Major health risk as farm crisis grows

Special report: foot and mouth

Kamal Ahmed, political editor
Sunday April 15, 2001
The Observer

A package of emergency government measures to control the foot and mouth crisis will expose people to the potential risk of infection by the human form of mad cow disease, The Observer can reveal.

Under new guidelines to relax the rules governing the disposal of carcasses, the Ministry of Agriculture, Fisheries and Food has told Britain's waste industry that it must use landfill sites across the country to dispose of cattle which might be infected with bovine spongiform encephalopathy (BSE).

As the Government battled yesterday to stop a political backlash over its handling of the issue, representatives of companies that operate landfill sites demanded 'unlimited indemnity' from the Government in case the infective prion which causes BSE in cattle escapes and causes human variant Creutzfeldt-Jakob disease in humans.

The companies fear they will be liable to law suits running into billions of pounds if the source of any new outbreak of human variant CJD is traced back to them. 'It would be a public health disaster,' said one senior source in the industry.

The move reveals the increasing concern over the public health implications of burying and burning hundreds of thousands of animal carcasses. On Friday the Government abandoned the burying of thousands of cattle at Hallburn aerodrome in Cumbria after locals complained of choking smoke, and grease-laden ash covering their houses.

The Government's Cobra task force met in emergency session yesterday and officials launched a rearguard action to stop the slaughter policy spiralling out of control. On Friday Agriculture Minister Nick Brown admitted that the Government was being overwhelmed by the number of livestock which needed to be slaughtered and then disposed of. Yesterday figures revealed that 408,000 carcasses were lying in fields waiting to be buried or burnt, and that more than 500,000 were awaiting slaughter.

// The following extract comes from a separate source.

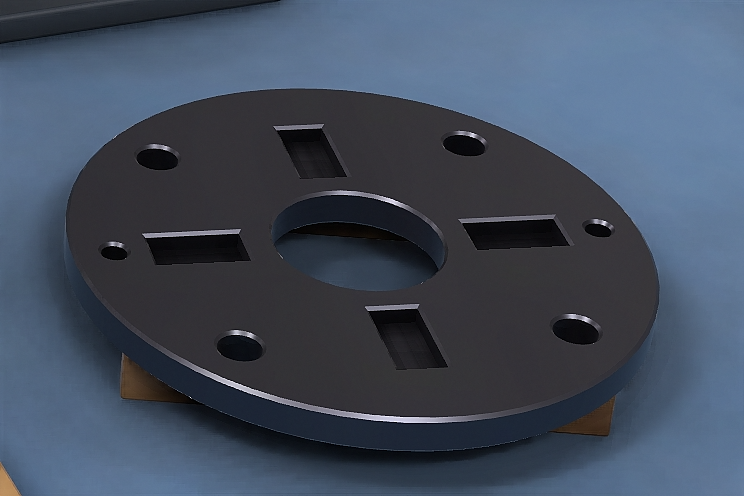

William Hague, the leader of the Opposition, said that it was time for the Army to be put in operational control of the epidemic as Maff was clearly failing to cope. 'The speed of the slaughter process still needs to be speeded up further,' he said. 'In about 40 per cent of foot and mouth outbreaks, the animals aren't being slaughtered within 24 hours.'

But a letter obtained by The Observer, written by one of Britain's leading experts on waste disposal, reveals high levels of concern about the public health implications of the new policy.

The letter, written by Dirk Hazell, head of the Environmental Services Association which represents landfill companies, says: 'We are extremely concerned at any pressure exerted on our members to receive carcasses of cattle at landfill.

'Until the outbreak of foot and mouth disease, cattle carcasses over 30 months old were being sent to prescribed outlets (high temperature incineration). We are extremely concerned as to the known resilience and potential toxicity of the BSE prion. The high risk associated with the prion means that much greater caution must be exercised than with the foot and mouth virus which is much less resilient and does not damage human health.

'The order of magnitude in the difference between the prion and the virus is similar to that between Alzheimer's disease and athlete's foot.

'It was not considered safe before the outbreak to landfill carcasses of cattle aged between 30 months and 60 months and we must emphatically insist that our members must have a watertight, permanent and comprehensive indemnity.'

In Northern Ireland a cull of 4,000 cattle was ordered after the province suffered its second case of foot and mouth disease, six weeks after the first case and several weeks after Government controls were supposed to have halted the spread of the disease to new areas.

Northern Ireland Agriculture Minister, Brid Rodgers, confirmed that an emergency meeting of the Northern Ireland Executive would be held tomorrow to discuss the fresh outbreak. 'It goes without saying that this is a huge setback for our agriculture industry,' he said.

The outbreak, on a farm in Ardboe, Co Tyrone, reveals that the disease can lie dormant for weeks, or that it can be carried on the wind across large distances from the British mainland.

Maff is so concerned about a public backlash on the issue of human health that it has started offering families complaining of the smell of rotting carcasses in north Devon temporary accommodation.